Kupcinet–Getz Reaction–Diffusion AI

This public v0.3 research release develops a solver-faithful scientific-AI benchmark for nonlinear chemical oscillators, traveling waves, and synthetic morphogenesis. It combines shared reaction-network and graph-compartment models with RK4, BDF/Radau/LSODA/RK45, explicit finite differences, chemical-Langevin dynamics, Gillespie SSA, spatial RDME, physical convergence audits, scientific-AI baselines, calibration, abstention, matched-compute evaluation, and immutable evidence manifests.
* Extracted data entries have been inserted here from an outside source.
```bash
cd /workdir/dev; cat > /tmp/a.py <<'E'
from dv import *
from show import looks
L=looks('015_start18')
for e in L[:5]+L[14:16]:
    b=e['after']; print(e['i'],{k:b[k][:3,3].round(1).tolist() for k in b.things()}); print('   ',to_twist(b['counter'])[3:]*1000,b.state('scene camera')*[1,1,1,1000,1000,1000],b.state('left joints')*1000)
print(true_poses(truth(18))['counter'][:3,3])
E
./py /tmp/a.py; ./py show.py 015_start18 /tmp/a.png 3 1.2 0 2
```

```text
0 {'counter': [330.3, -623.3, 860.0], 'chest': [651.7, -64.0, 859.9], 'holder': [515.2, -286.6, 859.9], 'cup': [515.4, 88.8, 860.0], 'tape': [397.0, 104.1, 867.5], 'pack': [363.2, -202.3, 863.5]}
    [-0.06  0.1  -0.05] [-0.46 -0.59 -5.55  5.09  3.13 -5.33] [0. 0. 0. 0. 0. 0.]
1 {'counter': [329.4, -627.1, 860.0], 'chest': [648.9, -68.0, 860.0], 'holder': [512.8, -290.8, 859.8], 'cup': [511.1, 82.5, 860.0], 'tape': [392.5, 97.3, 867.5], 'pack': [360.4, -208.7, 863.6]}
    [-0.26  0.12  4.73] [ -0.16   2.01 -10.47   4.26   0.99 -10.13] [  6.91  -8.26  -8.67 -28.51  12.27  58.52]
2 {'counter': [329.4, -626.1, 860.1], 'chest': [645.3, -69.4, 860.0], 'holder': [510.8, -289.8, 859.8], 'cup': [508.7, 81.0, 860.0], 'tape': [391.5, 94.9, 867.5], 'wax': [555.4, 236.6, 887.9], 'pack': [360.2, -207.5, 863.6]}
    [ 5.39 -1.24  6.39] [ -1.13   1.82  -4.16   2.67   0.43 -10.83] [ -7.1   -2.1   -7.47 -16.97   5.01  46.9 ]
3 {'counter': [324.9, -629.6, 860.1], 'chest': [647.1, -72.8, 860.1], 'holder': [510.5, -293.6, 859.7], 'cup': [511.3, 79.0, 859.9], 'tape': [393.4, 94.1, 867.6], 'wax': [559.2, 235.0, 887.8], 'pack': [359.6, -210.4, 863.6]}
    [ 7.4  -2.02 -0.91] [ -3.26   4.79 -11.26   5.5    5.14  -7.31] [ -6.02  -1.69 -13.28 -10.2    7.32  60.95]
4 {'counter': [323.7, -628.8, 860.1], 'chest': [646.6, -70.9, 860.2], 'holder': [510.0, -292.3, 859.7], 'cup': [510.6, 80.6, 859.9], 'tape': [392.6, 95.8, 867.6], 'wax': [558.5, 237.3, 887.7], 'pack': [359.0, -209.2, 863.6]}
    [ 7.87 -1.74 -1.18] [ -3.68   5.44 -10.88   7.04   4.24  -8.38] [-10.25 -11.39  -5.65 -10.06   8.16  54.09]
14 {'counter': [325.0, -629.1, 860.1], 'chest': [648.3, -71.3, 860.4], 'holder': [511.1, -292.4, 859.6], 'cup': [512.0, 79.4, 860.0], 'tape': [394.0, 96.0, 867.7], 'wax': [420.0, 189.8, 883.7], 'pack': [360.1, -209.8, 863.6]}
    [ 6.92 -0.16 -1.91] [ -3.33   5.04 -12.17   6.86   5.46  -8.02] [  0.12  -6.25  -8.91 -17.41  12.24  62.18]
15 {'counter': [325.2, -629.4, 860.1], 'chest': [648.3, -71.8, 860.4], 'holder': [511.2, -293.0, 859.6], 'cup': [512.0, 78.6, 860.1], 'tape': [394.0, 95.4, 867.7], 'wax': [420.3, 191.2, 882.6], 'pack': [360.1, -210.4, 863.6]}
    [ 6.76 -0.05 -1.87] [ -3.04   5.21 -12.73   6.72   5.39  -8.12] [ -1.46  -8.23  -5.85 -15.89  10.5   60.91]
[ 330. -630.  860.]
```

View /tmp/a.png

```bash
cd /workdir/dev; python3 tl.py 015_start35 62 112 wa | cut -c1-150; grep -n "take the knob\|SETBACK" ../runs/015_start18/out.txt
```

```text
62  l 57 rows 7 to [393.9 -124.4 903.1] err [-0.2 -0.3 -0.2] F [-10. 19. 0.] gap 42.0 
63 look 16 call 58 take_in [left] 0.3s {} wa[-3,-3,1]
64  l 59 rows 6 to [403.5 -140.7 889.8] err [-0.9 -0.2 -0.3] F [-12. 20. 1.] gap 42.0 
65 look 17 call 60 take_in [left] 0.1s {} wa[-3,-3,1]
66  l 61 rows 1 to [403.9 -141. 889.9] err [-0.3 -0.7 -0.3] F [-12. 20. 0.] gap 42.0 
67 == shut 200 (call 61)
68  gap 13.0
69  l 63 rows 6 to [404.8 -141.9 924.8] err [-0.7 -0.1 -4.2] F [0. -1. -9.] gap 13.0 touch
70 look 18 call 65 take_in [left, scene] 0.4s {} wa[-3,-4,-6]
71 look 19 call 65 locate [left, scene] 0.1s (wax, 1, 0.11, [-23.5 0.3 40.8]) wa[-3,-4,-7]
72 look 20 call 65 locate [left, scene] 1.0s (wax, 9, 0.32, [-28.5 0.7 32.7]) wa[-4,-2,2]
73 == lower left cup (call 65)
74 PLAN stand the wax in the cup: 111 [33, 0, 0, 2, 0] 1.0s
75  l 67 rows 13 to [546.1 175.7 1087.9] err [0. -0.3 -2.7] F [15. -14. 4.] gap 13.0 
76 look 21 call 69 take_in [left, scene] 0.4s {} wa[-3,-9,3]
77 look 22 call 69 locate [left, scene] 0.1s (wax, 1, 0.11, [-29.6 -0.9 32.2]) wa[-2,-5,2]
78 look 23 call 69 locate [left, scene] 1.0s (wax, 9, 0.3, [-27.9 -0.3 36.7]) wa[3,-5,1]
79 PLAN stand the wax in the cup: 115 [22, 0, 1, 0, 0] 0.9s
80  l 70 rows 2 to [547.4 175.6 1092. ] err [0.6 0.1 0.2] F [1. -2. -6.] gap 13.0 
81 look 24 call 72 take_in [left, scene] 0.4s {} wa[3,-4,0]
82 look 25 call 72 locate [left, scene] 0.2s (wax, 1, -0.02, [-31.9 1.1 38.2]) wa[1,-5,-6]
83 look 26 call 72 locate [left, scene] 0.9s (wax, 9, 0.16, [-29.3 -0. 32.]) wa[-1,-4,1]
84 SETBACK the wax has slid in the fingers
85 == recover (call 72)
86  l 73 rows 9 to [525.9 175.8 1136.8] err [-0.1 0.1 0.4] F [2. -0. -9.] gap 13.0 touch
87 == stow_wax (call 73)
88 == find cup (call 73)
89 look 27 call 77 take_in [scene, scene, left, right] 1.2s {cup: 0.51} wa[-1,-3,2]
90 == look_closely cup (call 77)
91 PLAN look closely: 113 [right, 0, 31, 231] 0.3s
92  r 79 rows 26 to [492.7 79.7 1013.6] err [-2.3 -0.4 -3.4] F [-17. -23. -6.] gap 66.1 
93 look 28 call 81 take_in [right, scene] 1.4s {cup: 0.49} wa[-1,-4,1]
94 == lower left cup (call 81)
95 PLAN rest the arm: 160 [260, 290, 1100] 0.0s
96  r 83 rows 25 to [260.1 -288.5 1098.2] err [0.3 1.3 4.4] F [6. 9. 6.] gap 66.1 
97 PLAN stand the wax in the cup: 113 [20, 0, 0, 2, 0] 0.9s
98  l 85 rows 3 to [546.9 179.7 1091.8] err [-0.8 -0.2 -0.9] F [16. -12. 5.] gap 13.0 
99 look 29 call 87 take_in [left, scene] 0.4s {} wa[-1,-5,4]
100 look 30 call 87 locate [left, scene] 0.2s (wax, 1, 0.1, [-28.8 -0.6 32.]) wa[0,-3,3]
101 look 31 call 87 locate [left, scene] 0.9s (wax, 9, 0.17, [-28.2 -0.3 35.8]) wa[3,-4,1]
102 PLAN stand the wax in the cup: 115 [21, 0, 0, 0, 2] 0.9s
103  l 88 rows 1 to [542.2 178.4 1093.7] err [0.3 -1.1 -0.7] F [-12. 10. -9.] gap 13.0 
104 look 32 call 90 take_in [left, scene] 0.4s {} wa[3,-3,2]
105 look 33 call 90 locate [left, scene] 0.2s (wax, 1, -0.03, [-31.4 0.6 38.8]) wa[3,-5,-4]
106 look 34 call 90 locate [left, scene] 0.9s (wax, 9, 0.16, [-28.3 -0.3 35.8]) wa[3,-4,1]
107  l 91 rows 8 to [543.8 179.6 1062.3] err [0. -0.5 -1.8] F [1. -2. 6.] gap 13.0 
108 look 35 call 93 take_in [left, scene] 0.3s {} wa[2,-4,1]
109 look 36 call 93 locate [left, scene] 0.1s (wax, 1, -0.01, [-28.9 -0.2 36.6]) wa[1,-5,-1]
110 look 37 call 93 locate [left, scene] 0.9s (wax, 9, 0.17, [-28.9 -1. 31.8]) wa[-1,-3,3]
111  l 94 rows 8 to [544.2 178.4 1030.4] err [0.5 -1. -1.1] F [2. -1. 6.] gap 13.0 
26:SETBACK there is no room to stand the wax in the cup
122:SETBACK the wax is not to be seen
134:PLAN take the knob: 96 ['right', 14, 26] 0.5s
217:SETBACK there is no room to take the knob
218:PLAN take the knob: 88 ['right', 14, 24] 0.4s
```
The central question is whether numerical representation and intrinsic reaction noise change inferred morphology, phase boundaries, or scientific-AI confidence. Current headline claims remain untested or partial: smoke runs establish execution contracts only, not paper-figure reproduction, chemical validation, or completed benchmark conclusions. Production evidence, release authority, and independent clean-room validation remain explicit gates.

DFT → kMC — Auditable Multiscale Reaction Kinetics

The public implementation scaffold parses Gaussian and ORCA thermochemistry, checks stationary points and imaginary frequencies, converts activation Gibbs free energies into forward and reverse Eyring rates, compiles exact stochastic propensities, runs reproducible Gillespie kinetic-Monte-Carlo ensembles, compares solvent pathways, and records resolved configurations, package versions, hashes, uncertainty outputs, and human-readable reports.

The bundled five-solvent example is synthetic and demonstrates software contracts rather than reproduction of the original historical project. Original molecular structures, target identity, raw quantum-chemistry outputs, unpublished mechanism, and non-public research data are deliberately excluded from the public release.